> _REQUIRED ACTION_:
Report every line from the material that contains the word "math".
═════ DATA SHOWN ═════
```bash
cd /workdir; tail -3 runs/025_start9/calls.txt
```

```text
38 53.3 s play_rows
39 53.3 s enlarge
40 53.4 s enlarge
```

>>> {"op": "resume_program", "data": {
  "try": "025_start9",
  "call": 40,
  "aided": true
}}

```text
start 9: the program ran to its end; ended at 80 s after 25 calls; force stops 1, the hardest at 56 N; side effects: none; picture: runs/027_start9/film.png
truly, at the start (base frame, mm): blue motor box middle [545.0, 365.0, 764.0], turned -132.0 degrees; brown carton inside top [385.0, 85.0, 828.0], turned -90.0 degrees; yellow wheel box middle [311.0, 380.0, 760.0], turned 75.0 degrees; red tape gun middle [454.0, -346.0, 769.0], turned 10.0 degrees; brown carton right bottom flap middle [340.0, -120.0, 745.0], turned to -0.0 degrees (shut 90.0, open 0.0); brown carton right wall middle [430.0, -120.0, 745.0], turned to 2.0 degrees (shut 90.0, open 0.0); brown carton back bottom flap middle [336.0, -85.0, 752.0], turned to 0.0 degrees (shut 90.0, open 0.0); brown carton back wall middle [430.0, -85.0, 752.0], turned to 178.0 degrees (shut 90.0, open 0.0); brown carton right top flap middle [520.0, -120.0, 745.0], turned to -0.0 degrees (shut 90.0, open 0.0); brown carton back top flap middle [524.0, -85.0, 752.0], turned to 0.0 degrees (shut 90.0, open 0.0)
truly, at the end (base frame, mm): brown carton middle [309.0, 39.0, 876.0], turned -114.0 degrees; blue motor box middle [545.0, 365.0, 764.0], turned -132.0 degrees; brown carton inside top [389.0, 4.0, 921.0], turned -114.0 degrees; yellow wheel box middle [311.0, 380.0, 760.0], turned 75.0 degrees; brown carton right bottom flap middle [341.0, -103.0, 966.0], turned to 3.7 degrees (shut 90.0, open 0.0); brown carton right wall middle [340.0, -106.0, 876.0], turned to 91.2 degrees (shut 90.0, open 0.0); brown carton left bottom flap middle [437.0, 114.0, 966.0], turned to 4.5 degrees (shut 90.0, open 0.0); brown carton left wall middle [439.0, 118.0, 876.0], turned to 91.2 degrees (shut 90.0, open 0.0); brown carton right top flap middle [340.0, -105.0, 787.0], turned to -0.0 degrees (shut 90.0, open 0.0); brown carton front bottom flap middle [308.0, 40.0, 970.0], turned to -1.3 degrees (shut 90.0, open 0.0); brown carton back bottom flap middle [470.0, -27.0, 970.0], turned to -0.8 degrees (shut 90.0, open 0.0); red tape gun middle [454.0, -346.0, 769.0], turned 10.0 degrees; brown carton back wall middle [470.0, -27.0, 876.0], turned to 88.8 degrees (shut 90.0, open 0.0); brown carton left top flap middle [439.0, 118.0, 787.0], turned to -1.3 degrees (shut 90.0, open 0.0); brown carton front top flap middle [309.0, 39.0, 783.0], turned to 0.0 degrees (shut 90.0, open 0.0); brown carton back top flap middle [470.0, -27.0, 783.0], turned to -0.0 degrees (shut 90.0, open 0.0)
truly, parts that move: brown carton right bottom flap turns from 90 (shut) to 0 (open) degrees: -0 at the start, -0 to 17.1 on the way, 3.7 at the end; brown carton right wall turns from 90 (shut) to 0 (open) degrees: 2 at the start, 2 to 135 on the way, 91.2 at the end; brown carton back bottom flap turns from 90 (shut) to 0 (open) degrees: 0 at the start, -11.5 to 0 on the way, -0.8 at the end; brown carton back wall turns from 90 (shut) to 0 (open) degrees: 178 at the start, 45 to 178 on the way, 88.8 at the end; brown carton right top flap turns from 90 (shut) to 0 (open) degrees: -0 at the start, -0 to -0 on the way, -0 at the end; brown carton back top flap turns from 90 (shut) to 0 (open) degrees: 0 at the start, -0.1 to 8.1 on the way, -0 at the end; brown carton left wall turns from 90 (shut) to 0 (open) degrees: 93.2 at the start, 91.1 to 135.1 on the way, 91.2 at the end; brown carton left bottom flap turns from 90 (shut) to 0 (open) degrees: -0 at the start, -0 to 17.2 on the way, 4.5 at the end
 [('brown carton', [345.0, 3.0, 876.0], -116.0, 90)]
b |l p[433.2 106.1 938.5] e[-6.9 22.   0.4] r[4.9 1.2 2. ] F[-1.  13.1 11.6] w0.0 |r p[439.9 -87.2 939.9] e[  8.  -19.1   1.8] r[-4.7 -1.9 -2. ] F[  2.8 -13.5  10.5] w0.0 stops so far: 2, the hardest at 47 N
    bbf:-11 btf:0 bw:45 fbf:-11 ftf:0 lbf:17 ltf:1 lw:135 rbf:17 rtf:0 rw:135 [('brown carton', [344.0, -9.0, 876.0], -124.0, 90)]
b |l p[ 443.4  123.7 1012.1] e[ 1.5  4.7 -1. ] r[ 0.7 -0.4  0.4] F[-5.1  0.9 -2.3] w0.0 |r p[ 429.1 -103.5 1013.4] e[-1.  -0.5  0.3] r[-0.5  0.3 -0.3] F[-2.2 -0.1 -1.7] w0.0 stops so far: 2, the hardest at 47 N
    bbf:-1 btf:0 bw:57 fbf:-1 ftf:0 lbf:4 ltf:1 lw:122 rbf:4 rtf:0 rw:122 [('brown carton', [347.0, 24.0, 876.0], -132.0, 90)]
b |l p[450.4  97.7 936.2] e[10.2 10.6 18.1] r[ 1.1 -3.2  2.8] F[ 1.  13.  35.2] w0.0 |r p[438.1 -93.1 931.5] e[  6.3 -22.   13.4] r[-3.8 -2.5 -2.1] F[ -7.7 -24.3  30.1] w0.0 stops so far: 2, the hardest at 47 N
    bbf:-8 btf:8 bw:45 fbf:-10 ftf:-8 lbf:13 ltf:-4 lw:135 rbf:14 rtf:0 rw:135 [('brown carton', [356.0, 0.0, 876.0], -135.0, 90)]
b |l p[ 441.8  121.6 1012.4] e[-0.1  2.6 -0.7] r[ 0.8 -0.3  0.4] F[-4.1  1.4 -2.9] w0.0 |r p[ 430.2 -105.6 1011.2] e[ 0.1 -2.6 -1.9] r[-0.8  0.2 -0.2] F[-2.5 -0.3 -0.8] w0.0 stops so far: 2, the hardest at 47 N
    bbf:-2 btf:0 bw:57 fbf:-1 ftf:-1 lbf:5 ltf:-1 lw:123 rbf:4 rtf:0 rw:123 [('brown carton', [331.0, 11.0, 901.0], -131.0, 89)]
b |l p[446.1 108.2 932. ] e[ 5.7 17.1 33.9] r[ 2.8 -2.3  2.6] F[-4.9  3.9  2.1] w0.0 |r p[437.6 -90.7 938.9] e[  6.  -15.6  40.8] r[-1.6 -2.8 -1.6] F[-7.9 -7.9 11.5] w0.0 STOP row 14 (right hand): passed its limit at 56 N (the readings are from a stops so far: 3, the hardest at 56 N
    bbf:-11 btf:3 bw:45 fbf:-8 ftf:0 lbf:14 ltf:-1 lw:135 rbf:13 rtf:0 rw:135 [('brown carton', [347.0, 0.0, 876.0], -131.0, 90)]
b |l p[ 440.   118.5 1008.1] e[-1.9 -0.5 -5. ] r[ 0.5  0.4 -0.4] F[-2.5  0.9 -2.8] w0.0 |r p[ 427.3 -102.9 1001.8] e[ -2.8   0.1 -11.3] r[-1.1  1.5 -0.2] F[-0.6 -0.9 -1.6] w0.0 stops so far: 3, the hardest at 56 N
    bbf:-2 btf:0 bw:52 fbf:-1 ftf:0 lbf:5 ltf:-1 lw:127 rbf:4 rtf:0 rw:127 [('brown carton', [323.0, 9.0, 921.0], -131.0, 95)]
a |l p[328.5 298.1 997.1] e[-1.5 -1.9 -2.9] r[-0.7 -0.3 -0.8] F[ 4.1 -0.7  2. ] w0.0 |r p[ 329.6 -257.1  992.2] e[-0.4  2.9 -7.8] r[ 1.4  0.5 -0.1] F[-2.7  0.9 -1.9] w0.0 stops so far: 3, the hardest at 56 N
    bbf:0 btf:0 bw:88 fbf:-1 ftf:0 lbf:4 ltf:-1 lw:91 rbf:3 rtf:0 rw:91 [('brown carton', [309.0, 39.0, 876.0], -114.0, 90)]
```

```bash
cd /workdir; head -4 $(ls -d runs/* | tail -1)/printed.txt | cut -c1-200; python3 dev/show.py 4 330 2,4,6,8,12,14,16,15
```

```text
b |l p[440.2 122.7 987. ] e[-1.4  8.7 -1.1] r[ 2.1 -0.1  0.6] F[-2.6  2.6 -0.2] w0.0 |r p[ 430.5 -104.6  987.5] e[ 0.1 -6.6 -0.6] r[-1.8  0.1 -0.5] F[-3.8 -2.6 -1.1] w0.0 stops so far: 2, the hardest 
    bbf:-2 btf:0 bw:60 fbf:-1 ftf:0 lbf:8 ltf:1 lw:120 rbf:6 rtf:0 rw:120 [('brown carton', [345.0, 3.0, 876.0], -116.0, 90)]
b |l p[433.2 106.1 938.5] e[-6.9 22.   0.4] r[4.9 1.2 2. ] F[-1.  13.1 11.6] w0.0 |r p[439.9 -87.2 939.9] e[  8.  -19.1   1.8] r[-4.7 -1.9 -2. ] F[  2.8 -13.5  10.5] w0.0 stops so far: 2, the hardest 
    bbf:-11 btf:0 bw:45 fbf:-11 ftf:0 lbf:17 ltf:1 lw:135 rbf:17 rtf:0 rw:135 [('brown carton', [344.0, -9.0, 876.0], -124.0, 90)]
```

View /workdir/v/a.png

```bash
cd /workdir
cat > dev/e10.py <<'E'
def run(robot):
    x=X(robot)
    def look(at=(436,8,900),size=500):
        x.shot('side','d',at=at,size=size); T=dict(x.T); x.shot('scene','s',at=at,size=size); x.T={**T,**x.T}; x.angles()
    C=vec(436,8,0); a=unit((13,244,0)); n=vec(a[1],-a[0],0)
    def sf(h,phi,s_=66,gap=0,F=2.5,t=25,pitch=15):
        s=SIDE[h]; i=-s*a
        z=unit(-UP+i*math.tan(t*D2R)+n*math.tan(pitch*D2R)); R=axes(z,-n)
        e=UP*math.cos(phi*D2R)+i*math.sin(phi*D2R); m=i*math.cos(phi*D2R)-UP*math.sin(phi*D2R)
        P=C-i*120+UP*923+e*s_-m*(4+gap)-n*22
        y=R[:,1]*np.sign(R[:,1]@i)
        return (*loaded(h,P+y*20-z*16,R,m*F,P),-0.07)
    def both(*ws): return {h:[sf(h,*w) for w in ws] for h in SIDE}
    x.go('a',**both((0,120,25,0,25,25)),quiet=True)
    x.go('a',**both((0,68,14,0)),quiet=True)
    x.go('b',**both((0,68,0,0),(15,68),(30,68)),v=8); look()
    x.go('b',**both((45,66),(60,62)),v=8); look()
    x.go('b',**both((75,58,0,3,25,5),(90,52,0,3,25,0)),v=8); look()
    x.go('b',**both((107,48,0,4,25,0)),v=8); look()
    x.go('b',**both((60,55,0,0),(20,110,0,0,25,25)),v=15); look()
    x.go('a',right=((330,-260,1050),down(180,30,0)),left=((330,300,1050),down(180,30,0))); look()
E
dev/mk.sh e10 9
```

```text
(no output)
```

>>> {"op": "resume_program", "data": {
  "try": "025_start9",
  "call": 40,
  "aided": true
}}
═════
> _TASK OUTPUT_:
        z=unit(-UP+i*math.tan(t*D2R)+n*math.tan(pitch*D2R)); R=axes(z,-n)
        e=UP*math.cos(phi*D2R)+i*math.sin(phi*D2R); m=i*math.cos(phi*D2R)-UP*math.sin(phi*D2R)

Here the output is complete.